In addition to the fact that there's not any "official" way to do this, there's another potential problem with the approach: there's no mechanism that will ever revoke any privilege for a user.
Today, user 'foo' at host 'bar' has SELECT, UPDATE, and DELETE.
mysql> SHOW GRANTS FOR 'foo'@'bar';
+-------------------------------------------------------------------------------+
| Grants for foo@bar |
+-------------------------------------------------------------------------------+
| GRANT SELECT, UPDATE, DELETE ON *.* TO 'foo'@'bar' IDENTIFIED BY PASSWORD '*' |
+-------------------------------------------------------------------------------+
1 row in set (0.00 sec)
Oops, they shouldn't have delete, so you fix that.

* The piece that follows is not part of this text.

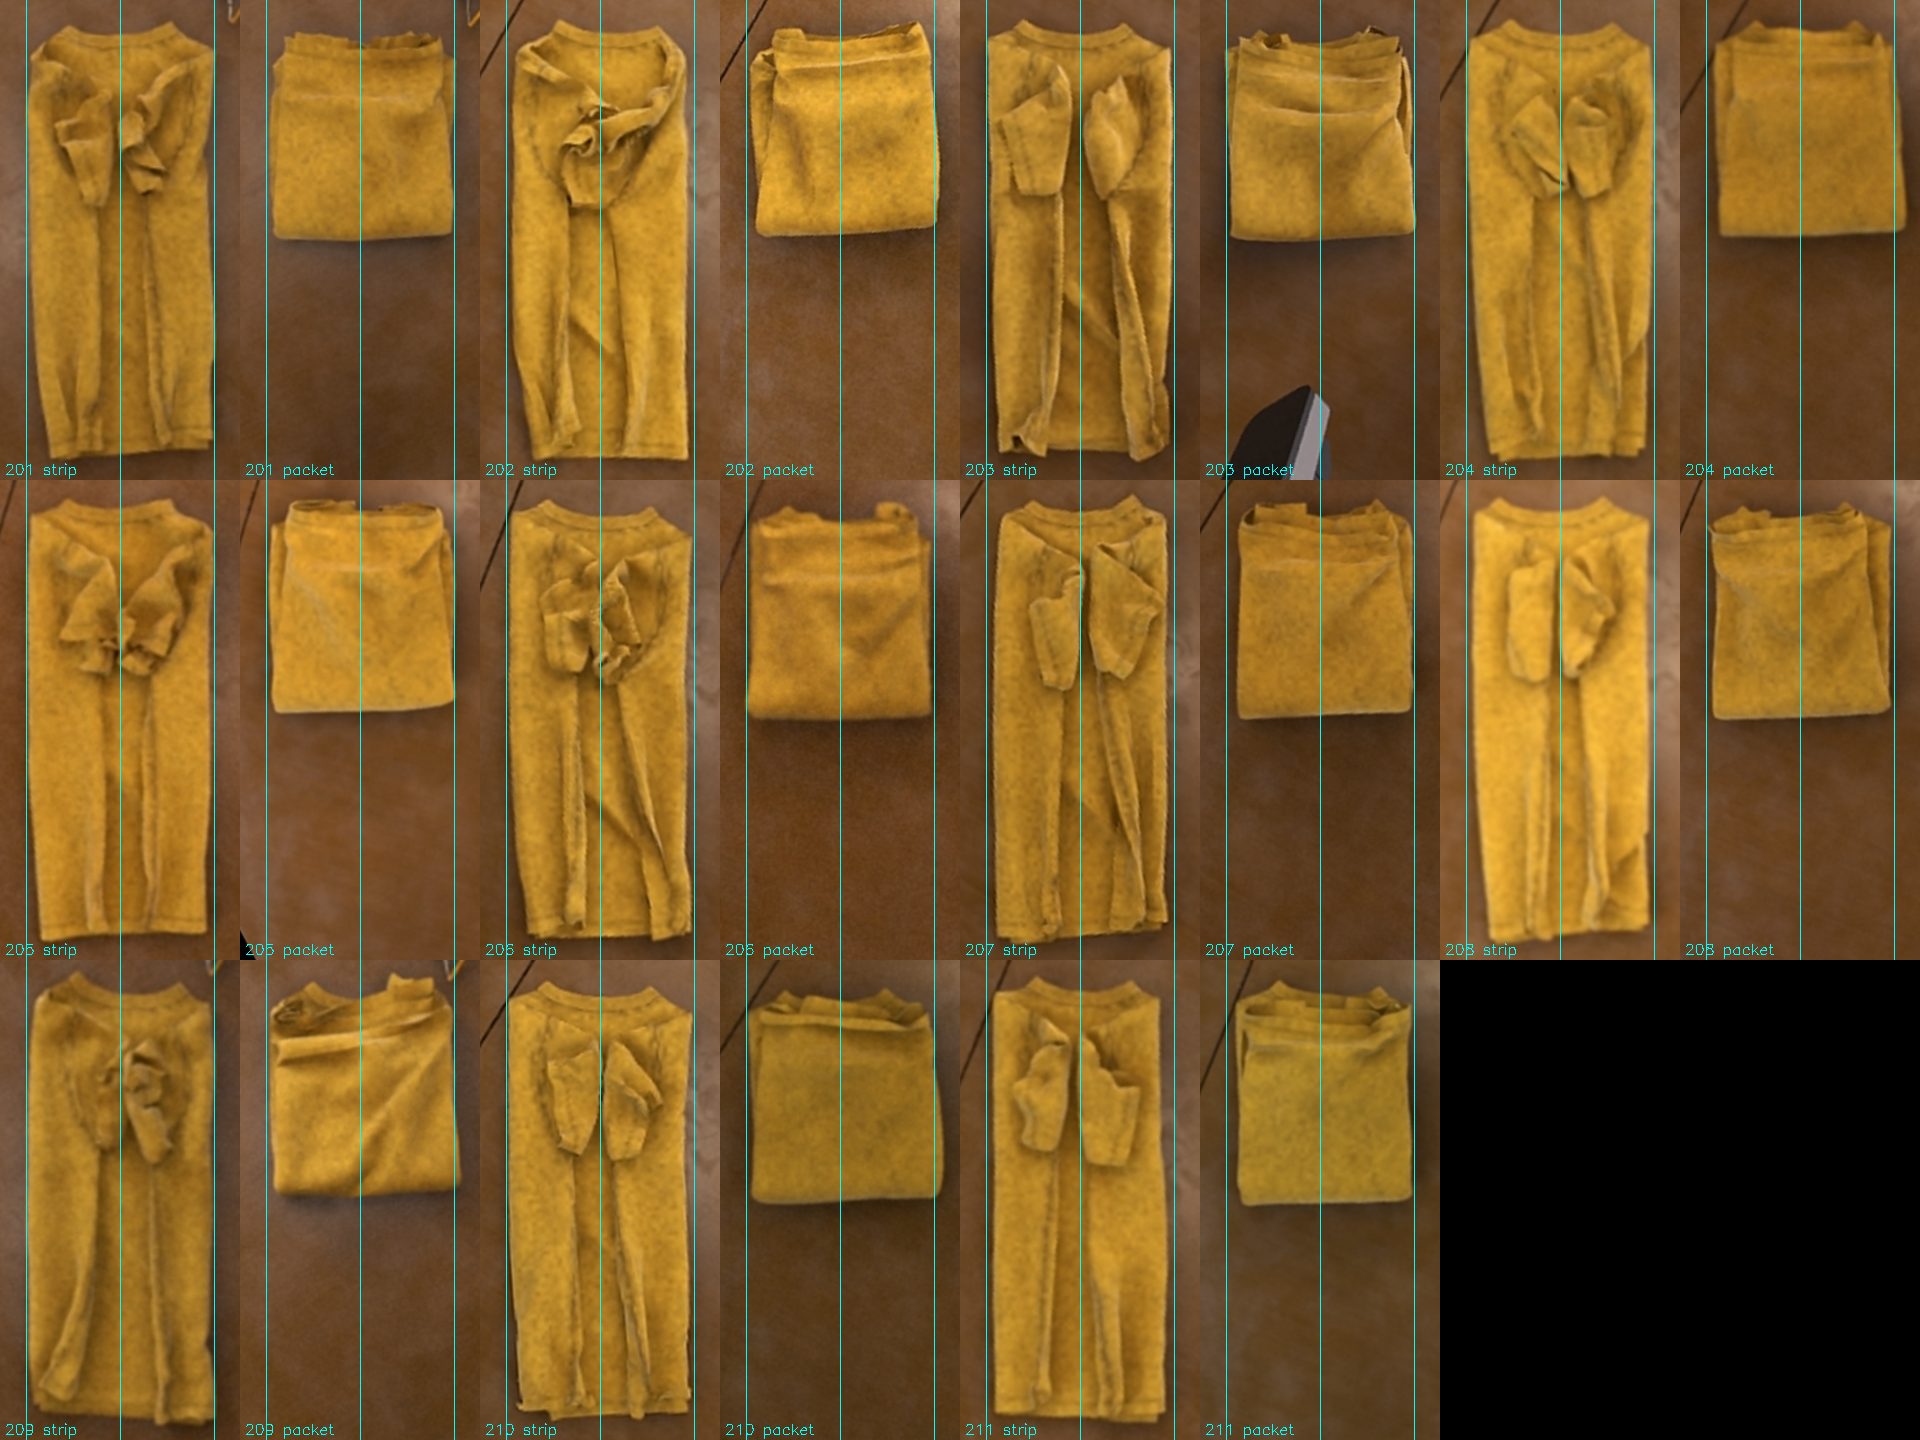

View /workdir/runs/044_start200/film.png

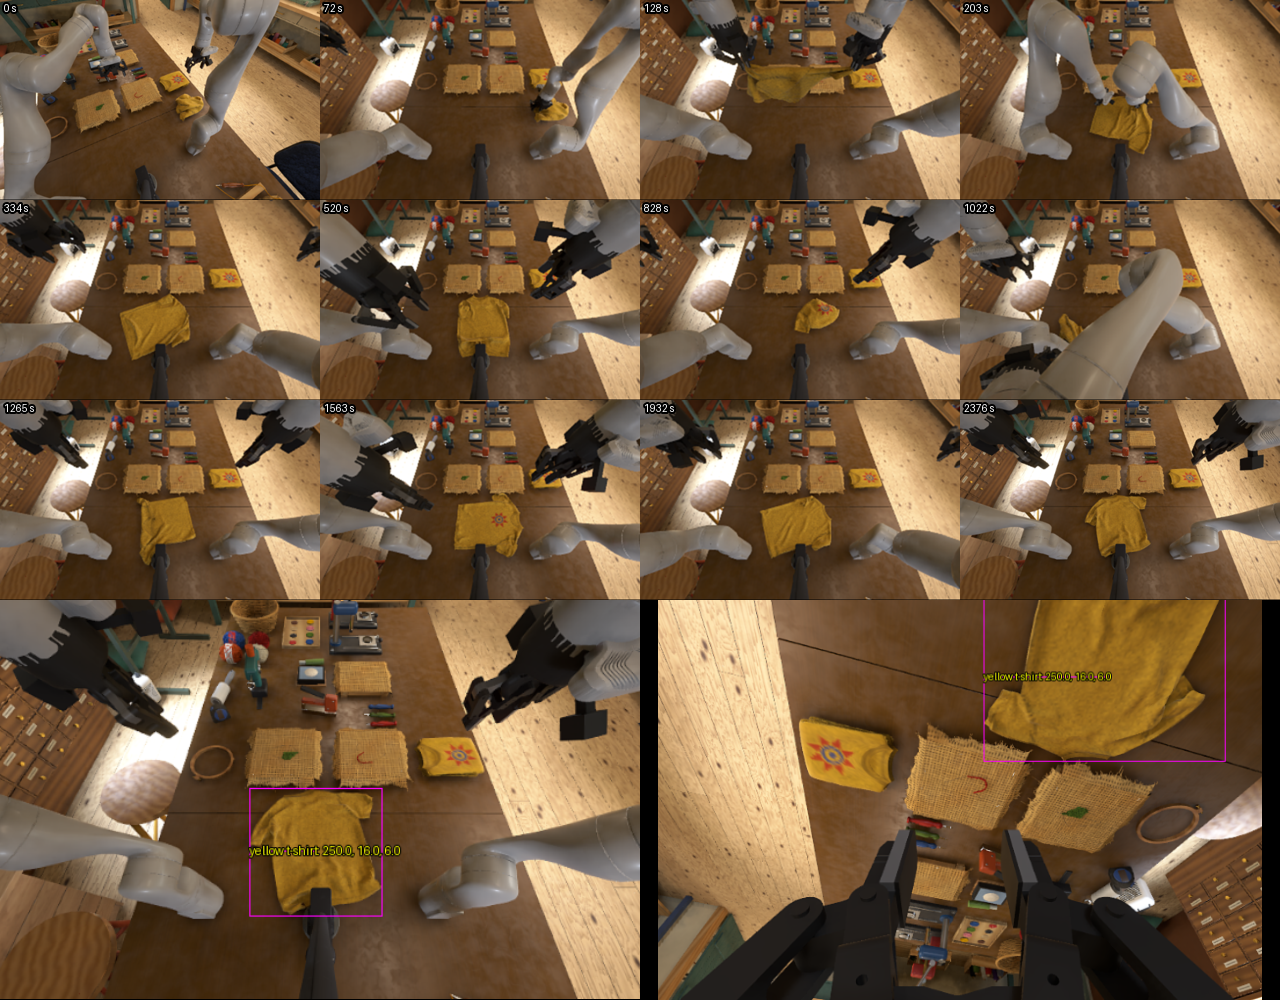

Tomorrow's file contains the correct grant statement:
mysql> GRANT SELECT, UPDATE ON *.* TO 'foo'@'bar';
Query OK, 0 rows affected (0.00 sec)
After that's processed, what privileges does the user have?
mysql> SHOW GRANTS FOR 'foo'@'bar';
+-------------------------------------------------------------------------------+
| Grants for foo@bar |
+-------------------------------------------------------------------------------+
| GRANT SELECT, UPDATE, DELETE ON *.* TO 'foo'@'bar' IDENTIFIED BY PASSWORD '*' |
+-------------------------------------------------------------------------------+
1 row in set (0.00 sec)
The GRANT statement is additive, so it only specifies what privileges should be added if not present.
I would think, then, that a better approach might be what @Mat was (I think) implying... you should script the privilege changes you want to make, then execute that script against all of the servers you want to update, rather than trying to treat one server as permissions master.